Hong Kong raises formal complaints to the US on ‘made in China’ labeling
Hong Kong has written a letter to U.S. trade representative Robert Lighthizer, formally asking Washington to withdraw its decision to require goods produced in the city to bear a “made in China” label.
The new rule is unreasonable and infringes the World Trade Organization’s regulations, said Hong Kong commerce minister Edward Yau after his meeting on Wednesday with the acting U.S. consul general, Paul Horowitz. Yau said he had requested Horowitz hand the letter to Lighthizer.
The U.S.'s new requirement on origin marking “goes contrary to the WTO regulations,” Yau said.
“It also infringes Hong Kong’s right as a separate customs territory and our rights under the WTO.”
The export-label requirement was announced after Beijing enacted a controversial national security law in the semi-autonomous city. Since the law was implemented, the U.S. has declared that Hong Kong was no longer autonomous enough to enjoy special trade privileges that were not extended to China.
The new rule was originally planned to come into force this month but its official implementation has now been delayed to November.
The new rule would have an impact on certain industries, and both Hong Kong exporters and U.S. importers were looking for solutions, said Yau.
Hong Kong goods enjoy excellent international reputations, said Daniel Yip, chairperson of the Federation of Hong Kong Industries, adding that the U.S. rule would negatively affect local brands.
He called for Washington to withdraw the decision and to maintain a mutually beneficial trade relationship with Hong Kong.

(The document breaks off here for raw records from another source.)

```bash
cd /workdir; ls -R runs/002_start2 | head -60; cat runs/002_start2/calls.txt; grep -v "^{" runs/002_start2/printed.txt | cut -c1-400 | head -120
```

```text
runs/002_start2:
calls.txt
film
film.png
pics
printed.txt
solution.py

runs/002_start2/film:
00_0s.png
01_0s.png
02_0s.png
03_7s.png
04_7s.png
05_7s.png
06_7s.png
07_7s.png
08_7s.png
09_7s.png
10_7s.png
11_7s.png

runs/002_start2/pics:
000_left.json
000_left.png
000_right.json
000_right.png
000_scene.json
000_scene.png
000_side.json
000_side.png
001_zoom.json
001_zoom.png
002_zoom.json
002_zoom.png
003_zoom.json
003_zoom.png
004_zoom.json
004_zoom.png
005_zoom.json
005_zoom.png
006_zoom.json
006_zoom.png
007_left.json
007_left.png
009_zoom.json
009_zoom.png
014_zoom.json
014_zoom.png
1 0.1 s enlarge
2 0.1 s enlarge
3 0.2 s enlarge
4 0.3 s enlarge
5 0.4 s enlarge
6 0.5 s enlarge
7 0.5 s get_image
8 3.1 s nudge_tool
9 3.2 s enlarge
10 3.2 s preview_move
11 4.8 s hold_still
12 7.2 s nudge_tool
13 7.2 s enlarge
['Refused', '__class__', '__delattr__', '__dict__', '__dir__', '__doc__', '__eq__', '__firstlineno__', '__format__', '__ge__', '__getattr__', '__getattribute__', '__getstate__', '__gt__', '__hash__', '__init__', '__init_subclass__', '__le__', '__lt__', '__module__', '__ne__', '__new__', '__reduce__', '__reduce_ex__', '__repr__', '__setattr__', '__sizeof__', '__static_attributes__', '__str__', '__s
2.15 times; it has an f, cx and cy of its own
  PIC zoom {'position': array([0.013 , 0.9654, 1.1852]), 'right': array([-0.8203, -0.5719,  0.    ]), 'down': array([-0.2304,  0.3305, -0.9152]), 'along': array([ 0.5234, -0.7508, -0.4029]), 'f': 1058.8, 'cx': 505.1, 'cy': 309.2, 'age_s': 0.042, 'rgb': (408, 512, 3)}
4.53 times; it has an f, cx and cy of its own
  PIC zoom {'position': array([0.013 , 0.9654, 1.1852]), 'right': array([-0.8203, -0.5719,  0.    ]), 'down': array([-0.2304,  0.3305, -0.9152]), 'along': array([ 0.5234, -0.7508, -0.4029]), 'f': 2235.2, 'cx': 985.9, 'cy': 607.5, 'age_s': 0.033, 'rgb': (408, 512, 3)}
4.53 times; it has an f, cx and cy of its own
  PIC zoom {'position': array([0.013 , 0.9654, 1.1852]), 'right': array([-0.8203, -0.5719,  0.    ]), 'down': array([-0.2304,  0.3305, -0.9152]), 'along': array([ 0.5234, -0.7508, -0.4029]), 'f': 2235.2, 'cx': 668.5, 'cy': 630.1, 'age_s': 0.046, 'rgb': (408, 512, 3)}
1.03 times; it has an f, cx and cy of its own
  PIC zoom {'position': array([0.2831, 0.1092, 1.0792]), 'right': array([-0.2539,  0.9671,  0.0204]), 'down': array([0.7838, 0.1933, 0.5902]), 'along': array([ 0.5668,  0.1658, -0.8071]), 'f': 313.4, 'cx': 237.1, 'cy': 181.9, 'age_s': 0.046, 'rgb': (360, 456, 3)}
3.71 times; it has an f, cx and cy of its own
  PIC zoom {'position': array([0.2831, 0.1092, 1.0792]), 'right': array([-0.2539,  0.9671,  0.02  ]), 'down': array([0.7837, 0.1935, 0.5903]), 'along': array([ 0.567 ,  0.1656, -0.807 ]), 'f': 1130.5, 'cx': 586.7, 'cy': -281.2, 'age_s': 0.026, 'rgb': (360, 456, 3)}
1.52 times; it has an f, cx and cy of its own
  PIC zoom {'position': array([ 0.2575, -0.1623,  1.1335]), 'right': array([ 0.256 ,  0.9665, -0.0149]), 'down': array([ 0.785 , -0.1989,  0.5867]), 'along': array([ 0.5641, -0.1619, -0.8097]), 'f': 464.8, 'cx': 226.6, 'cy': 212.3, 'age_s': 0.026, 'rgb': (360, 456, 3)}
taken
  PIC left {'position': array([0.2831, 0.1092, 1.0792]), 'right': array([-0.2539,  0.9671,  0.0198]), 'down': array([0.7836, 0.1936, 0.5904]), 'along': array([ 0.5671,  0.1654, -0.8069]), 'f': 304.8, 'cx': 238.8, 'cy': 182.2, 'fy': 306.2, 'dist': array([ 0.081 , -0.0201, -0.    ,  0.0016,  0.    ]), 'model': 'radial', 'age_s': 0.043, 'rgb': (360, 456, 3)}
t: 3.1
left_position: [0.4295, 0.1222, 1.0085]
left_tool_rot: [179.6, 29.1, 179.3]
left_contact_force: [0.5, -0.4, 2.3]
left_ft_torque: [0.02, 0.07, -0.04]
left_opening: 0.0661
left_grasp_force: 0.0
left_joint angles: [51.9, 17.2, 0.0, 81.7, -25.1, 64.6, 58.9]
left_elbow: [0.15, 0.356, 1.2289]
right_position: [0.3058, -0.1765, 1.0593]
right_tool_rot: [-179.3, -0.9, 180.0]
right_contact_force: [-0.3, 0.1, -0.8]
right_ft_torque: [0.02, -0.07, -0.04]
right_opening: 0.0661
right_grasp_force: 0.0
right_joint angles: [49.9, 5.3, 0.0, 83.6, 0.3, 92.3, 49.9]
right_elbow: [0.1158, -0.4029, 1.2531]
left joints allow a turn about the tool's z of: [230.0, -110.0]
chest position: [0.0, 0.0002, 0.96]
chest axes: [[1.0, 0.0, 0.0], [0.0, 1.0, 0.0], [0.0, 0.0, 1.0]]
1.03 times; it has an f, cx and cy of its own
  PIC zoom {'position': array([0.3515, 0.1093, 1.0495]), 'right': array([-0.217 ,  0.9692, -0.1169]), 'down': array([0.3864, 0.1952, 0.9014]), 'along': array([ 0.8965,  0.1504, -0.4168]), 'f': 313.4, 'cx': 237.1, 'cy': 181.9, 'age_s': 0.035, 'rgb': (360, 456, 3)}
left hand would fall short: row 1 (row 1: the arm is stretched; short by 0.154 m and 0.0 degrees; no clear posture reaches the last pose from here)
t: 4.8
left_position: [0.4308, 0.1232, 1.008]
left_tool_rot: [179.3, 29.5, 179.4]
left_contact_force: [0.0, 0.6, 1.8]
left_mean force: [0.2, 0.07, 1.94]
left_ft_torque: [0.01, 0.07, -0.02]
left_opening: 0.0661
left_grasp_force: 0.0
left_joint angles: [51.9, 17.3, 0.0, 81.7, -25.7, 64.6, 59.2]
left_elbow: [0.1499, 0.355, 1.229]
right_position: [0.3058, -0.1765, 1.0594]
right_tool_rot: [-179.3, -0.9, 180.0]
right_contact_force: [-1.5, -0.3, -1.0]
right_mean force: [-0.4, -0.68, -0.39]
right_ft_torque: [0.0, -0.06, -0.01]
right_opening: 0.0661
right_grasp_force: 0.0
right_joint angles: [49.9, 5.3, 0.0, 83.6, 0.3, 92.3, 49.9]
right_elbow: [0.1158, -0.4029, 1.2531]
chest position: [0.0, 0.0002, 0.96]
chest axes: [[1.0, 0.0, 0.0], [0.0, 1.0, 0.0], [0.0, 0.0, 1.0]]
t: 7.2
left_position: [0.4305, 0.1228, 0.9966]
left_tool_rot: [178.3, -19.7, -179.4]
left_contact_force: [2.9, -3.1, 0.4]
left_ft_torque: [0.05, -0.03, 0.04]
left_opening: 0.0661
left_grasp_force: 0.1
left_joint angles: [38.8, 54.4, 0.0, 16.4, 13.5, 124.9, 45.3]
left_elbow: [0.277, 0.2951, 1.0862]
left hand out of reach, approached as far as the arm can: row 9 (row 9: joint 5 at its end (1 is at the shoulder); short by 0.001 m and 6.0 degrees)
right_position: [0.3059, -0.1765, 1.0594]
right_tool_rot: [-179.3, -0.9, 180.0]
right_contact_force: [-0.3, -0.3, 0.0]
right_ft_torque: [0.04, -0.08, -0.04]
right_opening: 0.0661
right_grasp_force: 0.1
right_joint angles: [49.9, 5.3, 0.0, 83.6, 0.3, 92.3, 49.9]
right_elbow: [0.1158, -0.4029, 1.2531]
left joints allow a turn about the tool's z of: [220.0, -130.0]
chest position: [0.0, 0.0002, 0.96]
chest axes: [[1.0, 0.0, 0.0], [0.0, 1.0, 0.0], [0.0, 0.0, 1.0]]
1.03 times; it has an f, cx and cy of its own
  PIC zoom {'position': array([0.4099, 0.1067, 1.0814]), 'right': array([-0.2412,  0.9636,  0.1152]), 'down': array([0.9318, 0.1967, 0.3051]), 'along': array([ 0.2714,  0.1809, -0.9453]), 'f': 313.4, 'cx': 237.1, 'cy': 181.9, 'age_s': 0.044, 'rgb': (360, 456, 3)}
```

An earlier study by the Hong Kong Brand Development Council, a body under the FHKI, found that companies would have to change their product packages in a short period of time once the new regulation was implemented. Customs clearance would also become more complicated. However, the overall impact on industries was small, according to the study.
Dennis Ng, president of the Chinese Manufacturers' Association of Hong Kong, said the city should “defend its right” to properly label its products. The association fully supported the government in its complaint to Washington, he said.
Some companies, however, are already shifting their business strategies for when the regulation is implemented.
Quinn Lai, the founder of local watch company Eoniq, said U.S. customs had told him that he would not be able to continue labeling his products “made in Hong Kong.” As a result, he stopped his plan of entering the U.S. wholesale market and would focus on other countries instead.